Nel frattempo, Tokyo è quasi scomparsa davanti ai suoi occhi, annegata anch’essa in acqua salata che scorre via sulla pelle.
Taro le accarezza adagio la spalla, mentre appoggia la guancia sul suo capo. «Sendai non è distrutta, solo ferita, e le ferite si curano anche se possono lasciare cicatrici profonde. Col tempo sbiadiranno un po’ e faranno meno male. Le radici possono germogliare di nuovo se non dimentichiamo i semi alle nostre spalle, e quei semi siamo noi con le nostre memorie. Ricordala com’era, Yoko, e lei resterà sempre viva dentro di te.»
Yoshiko chiude gli occhi dando colore a immagini seppiate, leggermente sbiadite, le cui figure si muovono lentamente, volteggiando nel verde, nell’odore dell’estate e nel frusciare degli yukata.
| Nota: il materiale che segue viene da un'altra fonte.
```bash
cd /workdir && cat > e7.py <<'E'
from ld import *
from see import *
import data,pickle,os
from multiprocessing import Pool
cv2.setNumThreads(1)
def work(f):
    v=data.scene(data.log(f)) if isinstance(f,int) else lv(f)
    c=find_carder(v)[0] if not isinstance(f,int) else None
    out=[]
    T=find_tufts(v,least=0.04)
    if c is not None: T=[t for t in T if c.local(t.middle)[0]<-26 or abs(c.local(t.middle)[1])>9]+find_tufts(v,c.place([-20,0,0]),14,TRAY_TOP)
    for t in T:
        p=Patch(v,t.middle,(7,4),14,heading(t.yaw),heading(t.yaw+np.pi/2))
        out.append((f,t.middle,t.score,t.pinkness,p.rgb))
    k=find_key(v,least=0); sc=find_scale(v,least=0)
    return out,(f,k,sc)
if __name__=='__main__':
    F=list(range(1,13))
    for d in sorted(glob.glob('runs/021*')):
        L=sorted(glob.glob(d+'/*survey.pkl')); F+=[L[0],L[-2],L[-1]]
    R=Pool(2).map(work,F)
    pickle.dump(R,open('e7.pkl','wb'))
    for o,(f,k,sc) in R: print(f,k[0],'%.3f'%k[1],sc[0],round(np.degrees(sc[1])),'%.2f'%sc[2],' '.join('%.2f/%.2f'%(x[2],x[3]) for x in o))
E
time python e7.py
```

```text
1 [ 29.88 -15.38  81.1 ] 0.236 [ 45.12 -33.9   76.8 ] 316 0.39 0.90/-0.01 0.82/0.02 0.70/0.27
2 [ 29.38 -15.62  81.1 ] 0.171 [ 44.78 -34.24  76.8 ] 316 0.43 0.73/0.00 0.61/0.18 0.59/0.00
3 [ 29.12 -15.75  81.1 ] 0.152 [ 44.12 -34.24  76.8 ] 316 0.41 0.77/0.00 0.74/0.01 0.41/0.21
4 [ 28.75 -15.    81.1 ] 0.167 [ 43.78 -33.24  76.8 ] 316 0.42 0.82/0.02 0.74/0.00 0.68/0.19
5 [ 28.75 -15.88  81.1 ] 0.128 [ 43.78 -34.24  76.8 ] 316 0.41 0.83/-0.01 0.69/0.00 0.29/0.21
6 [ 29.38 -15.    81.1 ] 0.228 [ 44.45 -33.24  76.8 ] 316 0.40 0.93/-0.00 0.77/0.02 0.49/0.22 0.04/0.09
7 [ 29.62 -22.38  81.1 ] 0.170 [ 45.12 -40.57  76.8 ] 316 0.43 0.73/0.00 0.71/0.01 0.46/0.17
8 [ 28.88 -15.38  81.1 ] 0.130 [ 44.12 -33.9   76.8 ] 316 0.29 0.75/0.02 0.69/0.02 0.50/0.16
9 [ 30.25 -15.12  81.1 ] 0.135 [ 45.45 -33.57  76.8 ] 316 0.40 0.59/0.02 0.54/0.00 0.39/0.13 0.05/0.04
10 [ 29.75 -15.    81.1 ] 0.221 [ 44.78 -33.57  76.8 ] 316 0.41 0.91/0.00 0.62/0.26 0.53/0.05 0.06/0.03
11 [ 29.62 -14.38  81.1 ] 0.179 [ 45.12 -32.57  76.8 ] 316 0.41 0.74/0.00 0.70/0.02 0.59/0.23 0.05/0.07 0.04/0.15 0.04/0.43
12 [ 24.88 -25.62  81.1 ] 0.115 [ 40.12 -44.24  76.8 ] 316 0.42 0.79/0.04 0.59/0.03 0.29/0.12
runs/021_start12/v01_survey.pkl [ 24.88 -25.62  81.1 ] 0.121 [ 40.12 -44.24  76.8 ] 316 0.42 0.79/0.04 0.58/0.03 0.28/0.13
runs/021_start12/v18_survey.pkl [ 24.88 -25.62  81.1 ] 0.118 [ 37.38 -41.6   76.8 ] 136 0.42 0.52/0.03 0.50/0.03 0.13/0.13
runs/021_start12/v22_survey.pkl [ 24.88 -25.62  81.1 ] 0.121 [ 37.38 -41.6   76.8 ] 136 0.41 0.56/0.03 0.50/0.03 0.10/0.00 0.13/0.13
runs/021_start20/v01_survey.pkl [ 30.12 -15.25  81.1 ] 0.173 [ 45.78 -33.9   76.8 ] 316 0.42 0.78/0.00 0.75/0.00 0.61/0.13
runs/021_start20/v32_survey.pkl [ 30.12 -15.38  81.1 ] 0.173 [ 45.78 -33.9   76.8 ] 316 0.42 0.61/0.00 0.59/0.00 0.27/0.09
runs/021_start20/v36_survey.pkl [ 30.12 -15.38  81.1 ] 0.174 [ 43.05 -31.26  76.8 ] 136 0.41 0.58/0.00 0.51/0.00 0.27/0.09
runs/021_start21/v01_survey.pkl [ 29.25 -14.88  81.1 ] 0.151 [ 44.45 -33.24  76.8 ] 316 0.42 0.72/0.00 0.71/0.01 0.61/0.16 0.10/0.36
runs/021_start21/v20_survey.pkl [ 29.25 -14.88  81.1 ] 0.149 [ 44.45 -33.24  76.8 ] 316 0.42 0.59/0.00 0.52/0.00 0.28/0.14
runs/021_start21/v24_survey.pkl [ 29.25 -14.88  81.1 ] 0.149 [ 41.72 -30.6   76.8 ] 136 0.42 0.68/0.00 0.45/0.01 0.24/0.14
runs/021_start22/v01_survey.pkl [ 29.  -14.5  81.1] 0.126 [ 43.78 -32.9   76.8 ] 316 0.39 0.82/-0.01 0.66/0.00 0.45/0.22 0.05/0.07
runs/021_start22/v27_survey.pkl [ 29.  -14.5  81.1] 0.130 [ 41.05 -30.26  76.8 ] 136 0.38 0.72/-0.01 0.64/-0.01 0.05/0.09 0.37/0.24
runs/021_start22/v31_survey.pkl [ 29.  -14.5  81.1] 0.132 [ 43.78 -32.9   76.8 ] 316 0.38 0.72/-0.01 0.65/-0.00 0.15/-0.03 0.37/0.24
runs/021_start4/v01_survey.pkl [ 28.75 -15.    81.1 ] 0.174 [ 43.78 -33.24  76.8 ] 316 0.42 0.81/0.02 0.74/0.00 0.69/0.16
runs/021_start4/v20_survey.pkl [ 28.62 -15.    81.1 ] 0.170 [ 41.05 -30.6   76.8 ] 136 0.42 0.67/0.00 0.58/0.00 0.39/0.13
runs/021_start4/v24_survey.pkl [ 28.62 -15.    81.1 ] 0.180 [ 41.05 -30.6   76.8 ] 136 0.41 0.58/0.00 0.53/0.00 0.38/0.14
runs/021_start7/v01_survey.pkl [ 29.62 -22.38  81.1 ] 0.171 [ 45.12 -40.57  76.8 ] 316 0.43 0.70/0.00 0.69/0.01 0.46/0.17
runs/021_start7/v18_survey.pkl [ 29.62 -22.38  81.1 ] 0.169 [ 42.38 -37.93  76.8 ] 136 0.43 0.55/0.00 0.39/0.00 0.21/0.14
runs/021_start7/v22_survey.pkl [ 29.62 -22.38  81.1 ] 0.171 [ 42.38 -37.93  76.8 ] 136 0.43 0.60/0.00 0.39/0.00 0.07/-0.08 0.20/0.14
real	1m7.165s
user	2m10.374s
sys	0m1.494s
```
Sente le risate di altre bambine, a lei sconosciute, riempire l’aria mentre guardano le barche attraccate al molo e quelle dei pescatori, più al largo. La forma del litorale le appare diversa, ma i surfisti sono ancora lì, a cavalcare le onde. Ed è tutto nuovo e tutto uguale nel Tanabata dei desideri, nello yamase che porta la nebbia, negli alberi di zelkova, nell’anziana Miiko-san che coltiva l’orto e in Yamashita-san che legge il giornale sulla soglia dell’edicola. Nelle persone che torneranno a solcare le strade di Sendai e abiteranno le sue case, nelle radici delle piante che sostituiranno quelle spazzate via c’è la vita di ieri e quella di domani.
Un tremulo sorriso riesce a incresparle le labbra, anche se non può smettere di piangere, e quando Yoshiko riapre gli occhi, i tanzaku sono lì, che oscillano nel vento.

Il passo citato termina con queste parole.